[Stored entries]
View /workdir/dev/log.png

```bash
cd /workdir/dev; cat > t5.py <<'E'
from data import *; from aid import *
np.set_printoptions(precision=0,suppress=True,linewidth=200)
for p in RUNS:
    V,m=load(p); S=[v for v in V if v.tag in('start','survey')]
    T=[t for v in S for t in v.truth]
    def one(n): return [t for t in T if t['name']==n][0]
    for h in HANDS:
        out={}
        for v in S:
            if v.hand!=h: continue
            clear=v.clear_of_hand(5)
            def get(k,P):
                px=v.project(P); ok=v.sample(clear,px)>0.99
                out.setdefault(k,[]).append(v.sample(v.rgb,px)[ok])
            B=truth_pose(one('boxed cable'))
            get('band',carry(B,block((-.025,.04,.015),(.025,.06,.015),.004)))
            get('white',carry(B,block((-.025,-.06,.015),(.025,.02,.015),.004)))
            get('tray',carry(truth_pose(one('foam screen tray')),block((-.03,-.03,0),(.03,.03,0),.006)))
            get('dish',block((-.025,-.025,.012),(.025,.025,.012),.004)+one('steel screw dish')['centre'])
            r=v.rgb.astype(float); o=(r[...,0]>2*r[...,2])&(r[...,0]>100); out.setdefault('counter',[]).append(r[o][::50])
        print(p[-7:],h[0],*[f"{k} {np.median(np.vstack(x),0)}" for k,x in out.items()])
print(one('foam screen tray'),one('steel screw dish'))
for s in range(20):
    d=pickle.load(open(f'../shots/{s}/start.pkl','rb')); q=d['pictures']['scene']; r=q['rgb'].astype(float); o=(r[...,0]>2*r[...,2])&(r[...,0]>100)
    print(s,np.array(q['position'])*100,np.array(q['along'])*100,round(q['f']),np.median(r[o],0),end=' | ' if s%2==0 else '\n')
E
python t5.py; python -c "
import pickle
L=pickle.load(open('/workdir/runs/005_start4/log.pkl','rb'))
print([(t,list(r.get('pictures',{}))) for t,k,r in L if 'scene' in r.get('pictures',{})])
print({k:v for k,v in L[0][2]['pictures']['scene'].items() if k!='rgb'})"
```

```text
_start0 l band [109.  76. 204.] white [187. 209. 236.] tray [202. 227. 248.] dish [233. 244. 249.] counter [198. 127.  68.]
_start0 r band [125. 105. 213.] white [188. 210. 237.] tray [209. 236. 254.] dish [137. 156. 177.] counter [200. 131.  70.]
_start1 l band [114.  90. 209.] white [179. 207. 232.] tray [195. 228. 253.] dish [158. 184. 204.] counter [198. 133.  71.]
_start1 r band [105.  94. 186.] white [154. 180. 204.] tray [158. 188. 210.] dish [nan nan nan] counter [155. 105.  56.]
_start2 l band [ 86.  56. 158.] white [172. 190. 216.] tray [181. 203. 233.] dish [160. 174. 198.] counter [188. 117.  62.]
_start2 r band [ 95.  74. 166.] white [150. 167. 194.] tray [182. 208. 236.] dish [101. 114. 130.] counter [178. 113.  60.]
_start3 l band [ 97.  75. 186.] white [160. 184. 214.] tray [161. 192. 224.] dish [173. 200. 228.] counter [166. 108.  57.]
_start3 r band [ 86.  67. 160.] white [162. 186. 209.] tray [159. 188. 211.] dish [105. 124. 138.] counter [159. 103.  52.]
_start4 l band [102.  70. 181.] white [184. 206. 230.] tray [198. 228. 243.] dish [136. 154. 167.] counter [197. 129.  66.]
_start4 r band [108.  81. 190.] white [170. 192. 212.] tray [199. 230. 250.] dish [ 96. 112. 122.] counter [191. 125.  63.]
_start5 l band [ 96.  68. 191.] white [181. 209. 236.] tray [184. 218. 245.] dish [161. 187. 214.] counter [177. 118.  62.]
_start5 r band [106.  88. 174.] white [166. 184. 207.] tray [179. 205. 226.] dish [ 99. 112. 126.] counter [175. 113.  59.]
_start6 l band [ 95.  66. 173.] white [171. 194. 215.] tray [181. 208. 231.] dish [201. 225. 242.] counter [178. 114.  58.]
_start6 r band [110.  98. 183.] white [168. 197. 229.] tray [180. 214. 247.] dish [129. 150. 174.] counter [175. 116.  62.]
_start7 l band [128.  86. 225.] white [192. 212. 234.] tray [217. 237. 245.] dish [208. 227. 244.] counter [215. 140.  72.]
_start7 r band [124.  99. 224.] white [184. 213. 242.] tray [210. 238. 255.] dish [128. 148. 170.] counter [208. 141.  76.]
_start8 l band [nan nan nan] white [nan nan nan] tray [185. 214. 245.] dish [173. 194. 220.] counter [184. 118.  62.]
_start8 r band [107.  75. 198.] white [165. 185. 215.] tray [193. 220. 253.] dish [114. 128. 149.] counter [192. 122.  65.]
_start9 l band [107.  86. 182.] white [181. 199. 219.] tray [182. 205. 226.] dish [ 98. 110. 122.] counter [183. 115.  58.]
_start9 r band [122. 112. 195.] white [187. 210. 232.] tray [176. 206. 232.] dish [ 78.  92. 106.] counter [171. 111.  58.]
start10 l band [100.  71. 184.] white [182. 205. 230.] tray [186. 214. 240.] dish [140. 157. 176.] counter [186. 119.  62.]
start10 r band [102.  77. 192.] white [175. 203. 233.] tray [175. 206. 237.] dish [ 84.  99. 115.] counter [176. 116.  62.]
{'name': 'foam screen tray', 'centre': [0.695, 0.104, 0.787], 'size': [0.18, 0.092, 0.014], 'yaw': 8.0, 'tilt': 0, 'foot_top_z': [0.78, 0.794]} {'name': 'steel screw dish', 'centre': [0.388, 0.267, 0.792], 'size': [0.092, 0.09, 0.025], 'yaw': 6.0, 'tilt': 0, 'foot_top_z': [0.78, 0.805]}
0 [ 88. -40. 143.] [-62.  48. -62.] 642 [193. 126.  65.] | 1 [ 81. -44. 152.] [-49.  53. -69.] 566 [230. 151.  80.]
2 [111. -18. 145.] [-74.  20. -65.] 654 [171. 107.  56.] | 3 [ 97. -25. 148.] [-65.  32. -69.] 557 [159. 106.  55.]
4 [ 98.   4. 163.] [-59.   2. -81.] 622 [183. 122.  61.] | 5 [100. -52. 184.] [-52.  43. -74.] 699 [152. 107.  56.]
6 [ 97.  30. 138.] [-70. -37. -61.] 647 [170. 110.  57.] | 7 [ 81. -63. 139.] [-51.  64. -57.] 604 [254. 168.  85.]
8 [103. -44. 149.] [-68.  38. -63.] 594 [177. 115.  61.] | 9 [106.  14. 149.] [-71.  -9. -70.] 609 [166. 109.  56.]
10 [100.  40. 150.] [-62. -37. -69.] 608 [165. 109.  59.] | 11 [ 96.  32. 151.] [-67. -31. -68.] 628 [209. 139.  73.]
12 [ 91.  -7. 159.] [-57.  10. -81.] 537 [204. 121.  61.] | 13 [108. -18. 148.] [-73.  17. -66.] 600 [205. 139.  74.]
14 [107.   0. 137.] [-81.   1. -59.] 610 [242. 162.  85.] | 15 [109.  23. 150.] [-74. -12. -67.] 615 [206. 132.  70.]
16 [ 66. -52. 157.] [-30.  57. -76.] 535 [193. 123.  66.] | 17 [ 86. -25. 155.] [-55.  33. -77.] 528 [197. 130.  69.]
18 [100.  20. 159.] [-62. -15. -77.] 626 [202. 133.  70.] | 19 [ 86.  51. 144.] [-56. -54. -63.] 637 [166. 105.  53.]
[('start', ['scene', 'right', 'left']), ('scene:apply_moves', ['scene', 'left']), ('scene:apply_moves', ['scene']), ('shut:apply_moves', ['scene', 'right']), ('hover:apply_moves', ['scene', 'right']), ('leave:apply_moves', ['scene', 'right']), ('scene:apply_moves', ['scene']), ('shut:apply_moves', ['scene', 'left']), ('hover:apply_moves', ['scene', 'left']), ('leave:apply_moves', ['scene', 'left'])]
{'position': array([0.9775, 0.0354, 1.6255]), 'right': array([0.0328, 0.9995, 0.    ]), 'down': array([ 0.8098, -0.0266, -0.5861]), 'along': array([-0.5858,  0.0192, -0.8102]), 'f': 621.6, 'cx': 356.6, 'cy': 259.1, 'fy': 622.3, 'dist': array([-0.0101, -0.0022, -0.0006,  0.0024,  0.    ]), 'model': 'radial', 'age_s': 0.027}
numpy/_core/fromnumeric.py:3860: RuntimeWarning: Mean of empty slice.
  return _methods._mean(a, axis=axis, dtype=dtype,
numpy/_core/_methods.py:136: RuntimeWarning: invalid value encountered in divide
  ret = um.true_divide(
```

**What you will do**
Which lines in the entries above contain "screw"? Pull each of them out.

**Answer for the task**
            get('dish',block((-.025,-.025,.012),(.025,.025,.012),.004)+one('steel screw dish')['centre'])
print(one('foam screen tray'),one('steel screw dish'))
{'name': 'foam screen tray', 'centre': [0.695, 0.104, 0.787], 'size': [0.18, 0.092, 0.014], 'yaw': 8.0, 'tilt': 0, 'foot_top_z': [0.78, 0.794]} {'name': 'steel screw dish', 'centre': [0.388, 0.267, 0.792], 'size': [0.092, 0.09, 0.025], 'yaw': 6.0, 'tilt': 0, 'foot_top_z': [0.78, 0.805]}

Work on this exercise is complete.